Image may contain Human Person Festival Crowd and Costume

You wake up, yawn, stretch, ignore the texts from your uncle, and open your closet. It’s time to decide who you want to be today. Your Gucci sweater and Burberry trench hang neatly above a row of pristine Nike sneakers. But today you’re feeling somewhat less…human…and more like a highly intelligent mollusk. You spot the eight-armed hoodie you copped for this exact occasion. Today, you’re going to be an octopus.

Welcome to getting dressed in the metaverse, where your daily ritual of self-expression will be taken to its logical—and, probably more often than not, wildly illogical—extreme. The internet has already irrevocably altered the way we buy our clothes, and social media has changed the way we wear our clothes, but the advent of Web3 is about to radically shift how we think about fashion, period. In the near future, dressing yourself won’t merely be about throwing on a shirt and pants and heading out the door. It’ll be about choosing the very form—human, animal, object, or other-—you want to represent you at any given moment, and then adorning that avatar in gear dreamed up by designers freed from the limitations of the corporeal world.

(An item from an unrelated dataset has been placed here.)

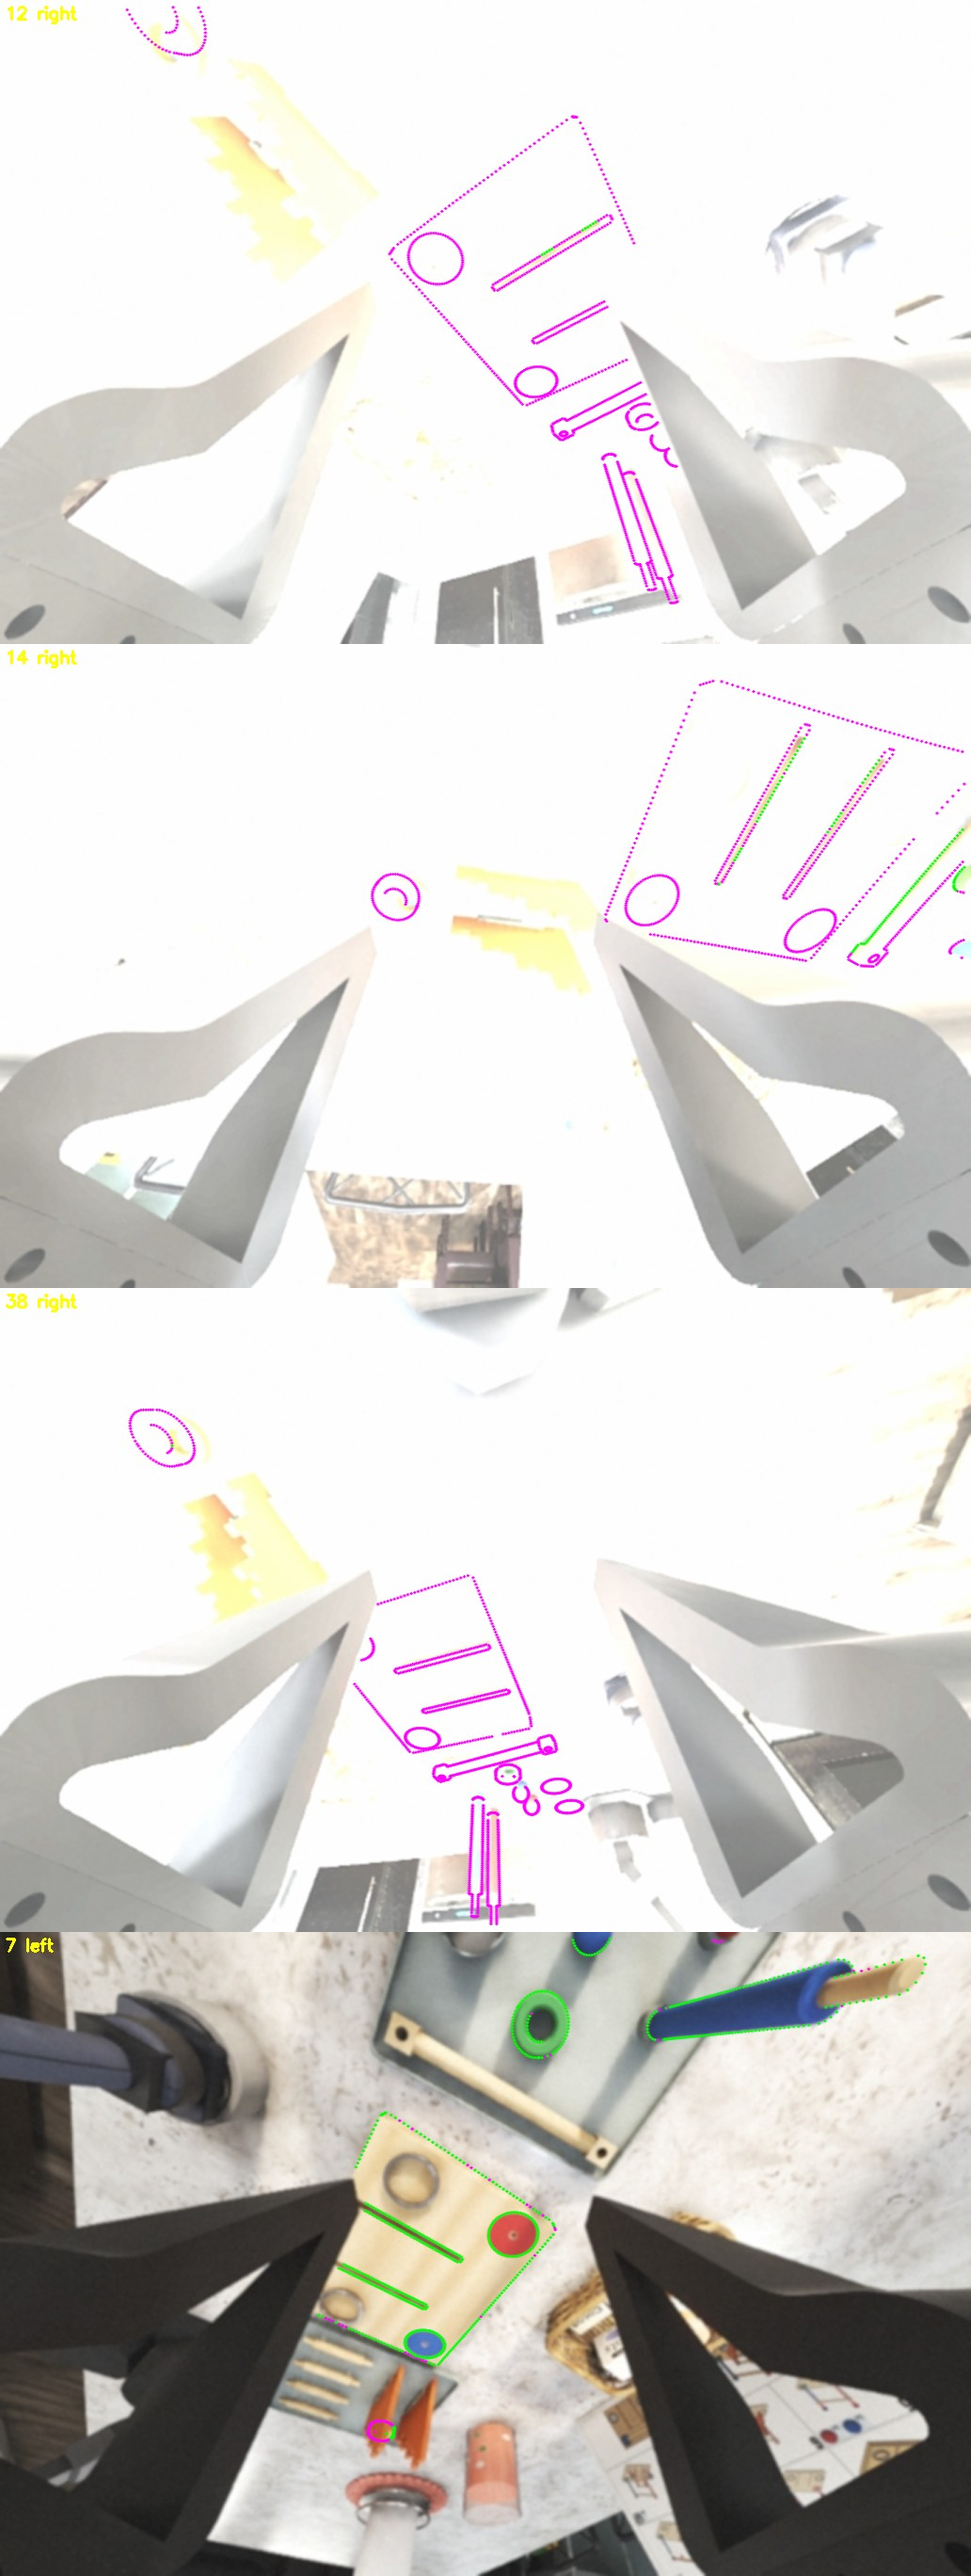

A new wave of upstart tech companies is working to shape the future of personal style in the metaverse, and it’s joined by a growing number of labels from the fashion establishment that are diving into the space headfirst. Gucci launched a collaboration with the gaming platform Roblox in spring 2021, debuted a collection of NFTs in February, and purchased a plot of virtual land on The Sandbox—an Ethereum-based digital world—later that same month. Dolce & Gabbana netted a whopping 1,885.719 ETH (over $5.5 million at current exchange rates) with its Collezione Genesi NFTs last September and headlined the first-ever Metaverse Fashion Week on the Decentraland virtual world platform in March. In December, Balenciaga rolled out a new division dedicated to developing products and experiences for the metaverse, an effort that CEO Cédric Charbit predicts will take the house “to the next level.” Louis Vuitton, Burberry, Adidas, and Ralph Lauren have all dropped metaverse projects of their own in recent months. And, arguably most notable of all, Nike announced its acquisition of RTFKT in December by placing the NFT sneaker company’s logo alongside those of its iconic main brands: Nike, Jordan, Converse.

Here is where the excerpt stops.